The Coalition for Fair Trade in Ripe Olives, whose individual members are Bell-Carter Foods and Musco Family Olive Co., both of California, was the petitioner for the antidumping investigation on ripe olive imports from Spain.

   The U.S. Commerce Department has preliminary determined that imports of ripe olives from Spain are being dumped on the U.S. market.
   Dumping occurs when a foreign company sells a product in the U.S. market at less than fair value.
   During its antidumping investigation, Commerce preliminarily found that Aceitunas Guadalquivir, Agro Sevilla Aceitunas S.COOP Andalusia, and Angel Camacho Alimentacion were dumping ripe olives on the U.S. market at dumping margins of 16.8 percent, 14.64 percent and 19.73 percent, respectively. The department established a preliminary dumping margin of 17.13 percent for all other Spanish ripe olive producers and exporters.
   As a result of its determination, Commerce will instruct Customs and Border Protection to require cash deposits on ripe olives imports from Spain based on these preliminary rates.

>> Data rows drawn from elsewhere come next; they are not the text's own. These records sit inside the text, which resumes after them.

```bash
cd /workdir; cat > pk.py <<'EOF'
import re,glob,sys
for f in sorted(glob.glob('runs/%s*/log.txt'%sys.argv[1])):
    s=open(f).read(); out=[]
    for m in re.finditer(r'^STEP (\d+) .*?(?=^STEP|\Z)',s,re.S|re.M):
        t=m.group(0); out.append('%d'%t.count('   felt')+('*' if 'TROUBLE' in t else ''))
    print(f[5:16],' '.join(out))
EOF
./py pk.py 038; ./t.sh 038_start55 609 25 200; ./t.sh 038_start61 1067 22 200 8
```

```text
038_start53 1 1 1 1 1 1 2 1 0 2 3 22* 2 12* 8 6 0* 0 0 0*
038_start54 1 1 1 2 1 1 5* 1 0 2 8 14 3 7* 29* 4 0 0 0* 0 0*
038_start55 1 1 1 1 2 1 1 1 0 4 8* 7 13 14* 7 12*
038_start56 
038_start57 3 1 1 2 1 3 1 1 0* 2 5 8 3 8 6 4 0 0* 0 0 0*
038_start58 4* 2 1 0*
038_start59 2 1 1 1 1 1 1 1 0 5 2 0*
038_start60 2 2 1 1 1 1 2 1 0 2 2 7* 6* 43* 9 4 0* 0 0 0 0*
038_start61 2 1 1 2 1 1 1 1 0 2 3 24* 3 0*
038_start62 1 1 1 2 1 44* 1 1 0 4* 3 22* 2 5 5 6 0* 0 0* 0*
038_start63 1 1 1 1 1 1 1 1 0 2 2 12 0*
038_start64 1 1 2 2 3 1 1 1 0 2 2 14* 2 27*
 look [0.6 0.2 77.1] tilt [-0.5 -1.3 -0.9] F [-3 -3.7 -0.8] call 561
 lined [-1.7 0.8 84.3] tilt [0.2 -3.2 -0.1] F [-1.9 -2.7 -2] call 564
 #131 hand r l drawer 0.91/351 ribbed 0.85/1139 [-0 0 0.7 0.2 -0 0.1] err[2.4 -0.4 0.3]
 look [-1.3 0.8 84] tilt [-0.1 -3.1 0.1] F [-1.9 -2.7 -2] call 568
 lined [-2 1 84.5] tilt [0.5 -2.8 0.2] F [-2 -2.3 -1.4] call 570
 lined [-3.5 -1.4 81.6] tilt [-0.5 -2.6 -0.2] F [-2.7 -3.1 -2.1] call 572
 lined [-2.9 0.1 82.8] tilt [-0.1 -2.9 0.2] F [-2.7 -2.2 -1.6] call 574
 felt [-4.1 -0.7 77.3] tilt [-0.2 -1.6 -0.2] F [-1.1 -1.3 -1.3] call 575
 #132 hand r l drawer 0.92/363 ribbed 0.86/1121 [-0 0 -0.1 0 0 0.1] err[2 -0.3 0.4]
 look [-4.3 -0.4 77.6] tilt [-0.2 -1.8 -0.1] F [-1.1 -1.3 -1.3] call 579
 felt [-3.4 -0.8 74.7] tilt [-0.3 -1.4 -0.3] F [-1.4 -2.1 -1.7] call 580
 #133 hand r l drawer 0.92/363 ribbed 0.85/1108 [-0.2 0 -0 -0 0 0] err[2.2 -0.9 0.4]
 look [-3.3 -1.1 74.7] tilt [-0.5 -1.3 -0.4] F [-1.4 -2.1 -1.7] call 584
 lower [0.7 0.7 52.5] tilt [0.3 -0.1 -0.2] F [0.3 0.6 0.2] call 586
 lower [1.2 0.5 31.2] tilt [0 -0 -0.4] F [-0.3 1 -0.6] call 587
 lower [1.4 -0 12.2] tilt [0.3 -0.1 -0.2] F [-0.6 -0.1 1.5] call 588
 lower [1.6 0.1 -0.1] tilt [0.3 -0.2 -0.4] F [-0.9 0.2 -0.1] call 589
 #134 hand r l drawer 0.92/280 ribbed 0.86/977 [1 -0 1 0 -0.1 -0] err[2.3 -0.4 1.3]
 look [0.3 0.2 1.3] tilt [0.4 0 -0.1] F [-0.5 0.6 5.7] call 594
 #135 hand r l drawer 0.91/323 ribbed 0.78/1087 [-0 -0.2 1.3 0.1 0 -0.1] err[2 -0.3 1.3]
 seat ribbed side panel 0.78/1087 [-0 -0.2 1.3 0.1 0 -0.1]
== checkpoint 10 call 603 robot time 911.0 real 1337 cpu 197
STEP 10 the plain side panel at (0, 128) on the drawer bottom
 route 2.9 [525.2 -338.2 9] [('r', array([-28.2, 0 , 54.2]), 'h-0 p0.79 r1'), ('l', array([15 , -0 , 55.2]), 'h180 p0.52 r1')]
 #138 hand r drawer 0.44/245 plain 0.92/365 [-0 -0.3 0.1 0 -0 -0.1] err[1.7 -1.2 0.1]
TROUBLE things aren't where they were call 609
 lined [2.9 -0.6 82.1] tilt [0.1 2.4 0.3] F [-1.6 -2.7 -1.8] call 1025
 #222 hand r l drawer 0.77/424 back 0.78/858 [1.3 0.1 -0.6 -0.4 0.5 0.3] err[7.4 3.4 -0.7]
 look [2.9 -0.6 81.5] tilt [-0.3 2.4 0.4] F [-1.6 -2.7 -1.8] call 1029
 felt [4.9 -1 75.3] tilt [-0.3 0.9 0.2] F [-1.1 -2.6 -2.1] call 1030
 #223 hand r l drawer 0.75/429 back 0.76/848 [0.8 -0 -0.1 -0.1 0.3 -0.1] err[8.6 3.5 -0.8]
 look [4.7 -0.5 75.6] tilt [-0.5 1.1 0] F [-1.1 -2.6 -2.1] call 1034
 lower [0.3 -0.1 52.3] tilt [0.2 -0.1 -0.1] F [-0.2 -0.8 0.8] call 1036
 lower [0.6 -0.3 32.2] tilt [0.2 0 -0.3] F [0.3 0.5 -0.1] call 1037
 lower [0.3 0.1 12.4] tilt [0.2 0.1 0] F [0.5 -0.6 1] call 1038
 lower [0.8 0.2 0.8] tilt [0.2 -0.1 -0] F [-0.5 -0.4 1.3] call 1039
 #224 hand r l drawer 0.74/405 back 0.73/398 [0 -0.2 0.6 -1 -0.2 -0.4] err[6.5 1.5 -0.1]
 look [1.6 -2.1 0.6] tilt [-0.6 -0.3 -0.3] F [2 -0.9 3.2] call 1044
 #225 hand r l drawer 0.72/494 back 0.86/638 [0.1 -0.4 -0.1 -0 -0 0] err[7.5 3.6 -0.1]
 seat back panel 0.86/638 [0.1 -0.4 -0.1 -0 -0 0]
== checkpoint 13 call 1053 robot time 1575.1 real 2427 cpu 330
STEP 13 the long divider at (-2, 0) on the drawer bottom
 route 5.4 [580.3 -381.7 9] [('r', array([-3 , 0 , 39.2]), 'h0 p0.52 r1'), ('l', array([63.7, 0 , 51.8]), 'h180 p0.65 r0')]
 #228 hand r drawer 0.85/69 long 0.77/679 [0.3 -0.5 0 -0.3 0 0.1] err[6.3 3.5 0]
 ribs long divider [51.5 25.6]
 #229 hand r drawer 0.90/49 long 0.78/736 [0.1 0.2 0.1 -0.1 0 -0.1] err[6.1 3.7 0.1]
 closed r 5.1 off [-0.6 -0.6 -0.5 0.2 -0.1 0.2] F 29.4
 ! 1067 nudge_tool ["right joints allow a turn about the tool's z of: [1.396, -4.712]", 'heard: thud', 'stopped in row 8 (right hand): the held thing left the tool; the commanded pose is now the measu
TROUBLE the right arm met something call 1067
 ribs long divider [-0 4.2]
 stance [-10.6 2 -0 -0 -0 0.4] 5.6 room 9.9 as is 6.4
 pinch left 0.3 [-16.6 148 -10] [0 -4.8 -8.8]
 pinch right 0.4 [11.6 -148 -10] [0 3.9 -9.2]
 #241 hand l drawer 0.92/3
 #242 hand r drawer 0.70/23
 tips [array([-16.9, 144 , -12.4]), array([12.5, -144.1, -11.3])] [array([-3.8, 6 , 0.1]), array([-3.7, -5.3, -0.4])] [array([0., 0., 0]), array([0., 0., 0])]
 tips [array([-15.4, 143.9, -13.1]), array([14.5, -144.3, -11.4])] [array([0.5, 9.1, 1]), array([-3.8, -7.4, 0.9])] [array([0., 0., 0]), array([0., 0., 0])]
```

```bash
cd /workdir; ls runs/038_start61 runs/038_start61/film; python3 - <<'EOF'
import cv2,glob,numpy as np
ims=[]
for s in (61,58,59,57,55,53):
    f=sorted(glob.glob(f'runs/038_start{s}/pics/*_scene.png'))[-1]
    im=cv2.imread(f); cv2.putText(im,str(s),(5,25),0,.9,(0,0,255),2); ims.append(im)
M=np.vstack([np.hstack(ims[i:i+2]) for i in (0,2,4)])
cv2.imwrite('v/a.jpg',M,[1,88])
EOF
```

   The Coalition for Fair Trade in Ripe Olives, whose individual members are Bell-Carter Foods and Musco Family Olive Co., both of California, was the petitioner for the antidumping investigation.
   Commerce estimated that imports of ripe olives from Spain in 2016 were valued at $70.9 million.
   Meanwhile, Commerce is scheduled to announce its final determination for this antidumping investigation by June 5. If the department makes an affirmative final determination, and the U.S. International Trade Commission (ITC) makes an affirmative final determination that imports of ripe olives from Spain harm domestic industry, Commerce will issue an antidumping order. If either Commerce’s or the ITC’s final determination are negative, no antidumping order will be issued.